Toledo alimentaba además otras ambiciones. Se hablaba con insistencia de la posibilidad de convertir las ciudades castellanas en ciudades libres a semejanza de Génova y de las repúblicas italianas. En Ávila y Segovia se afirmaba que la finalidad esencial de la Junta sería acudir a Tordesillas a devolver a la reina todas sus prerrogativas. Ni más ni menos circulaba la idea de destronar a Carlos V. Por tanto, era algo muy distinto de una simple protesta contra la presión fiscal. Lo que se estaba preparando era una auténtica revolución. Castilla tenía perfecta conciencia de este hecho, y fue por eso por lo que se acogió con ciertas reservas la sugerencia de Toledo de reunir a las ciudades en una junta. Las propuestas y reivindicaciones lanzadas por Toledo el 8 de junio con el fin de reunir una Junta revolucionaria eran, sin duda, muy populares, sin embargo, encontraron un eco muy débil en la mayoría de los municipios. Después de seis semanas de discusiones, la junta reclamada por Toledo acabó por reunirse, a principios del mes de agosto, en Ávila; pero sólo cuatro ciudades habían enviado sus procuradores: Toledo, Segovia, Salamanca y Toro. El resultado era decepcionante, pero los errores del gobierno real iban a cambiar rápidamente las cosas.

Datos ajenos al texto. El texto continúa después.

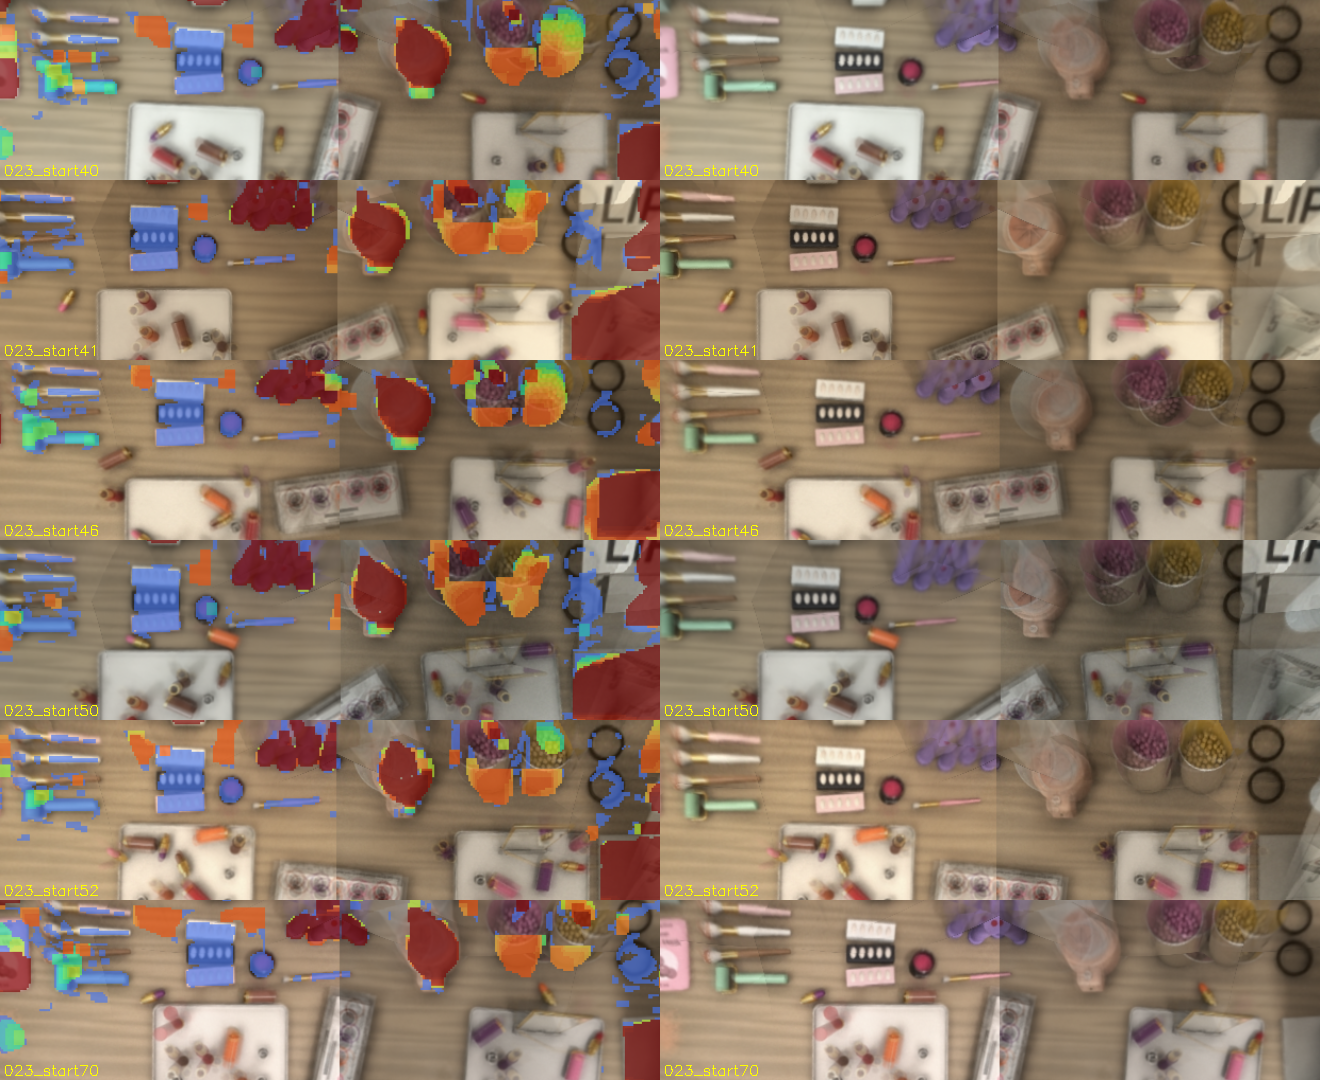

La amplitud de las protestas contra los impuestos, hábilmente aprovechada por Toledo en el plano político, colocó al poder central en una situación muy delicada. El cardenal Adriano, encargado de llevar las riendas del gobierno, no poseía ni la autoridad moral ni la posibilidad jurídica necesarias para hacerle frente con una cierta eficacia. Probablemente, si se hubiera decidido a realizar ciertas concesiones en el momento oportuno, hubiera podido satisfacer las reivindicaciones más urgentes y aislar a los revolucionarios. Pero el cardenal había recibido unos poderes muy limitados por parte del rey que lo obligaban a consultar con el monarca antes de tomar cualquier decisión importante. Por otra parte, algunos miembros del Consejo Real, partidarios de la política de mano dura, lo inducían a utilizar medidas represivas contra los agitadores de Segovia. Esta operación de castigo, muy mal organizada, acabó por levantar todo el país en su contra, haciéndole perder cualquier vestigio de la autoridad que aún conservaba.
En efecto, a todos cuantos en el círculo del cardenal pretendían encontrar una solución política al problema, se oponían los partidarios de una línea de dureza, encabezada por don Antonio de Rojas, arzobispo de Granada y presidente del Consejo Real.
El presidente del Consejo está muy mal comigo porque yo soy de boto que todo el reyno se sosegase castigando moderadamente y perdonando. El no ha querido syno degollando y abrasando, de manera que son mayores los casos que agora se hazen que los pasados y serán mayores los de aquí adelante. Diréis a su majestad que si no va a la mano del presidente, questos reynos llevan camino de perderse[12].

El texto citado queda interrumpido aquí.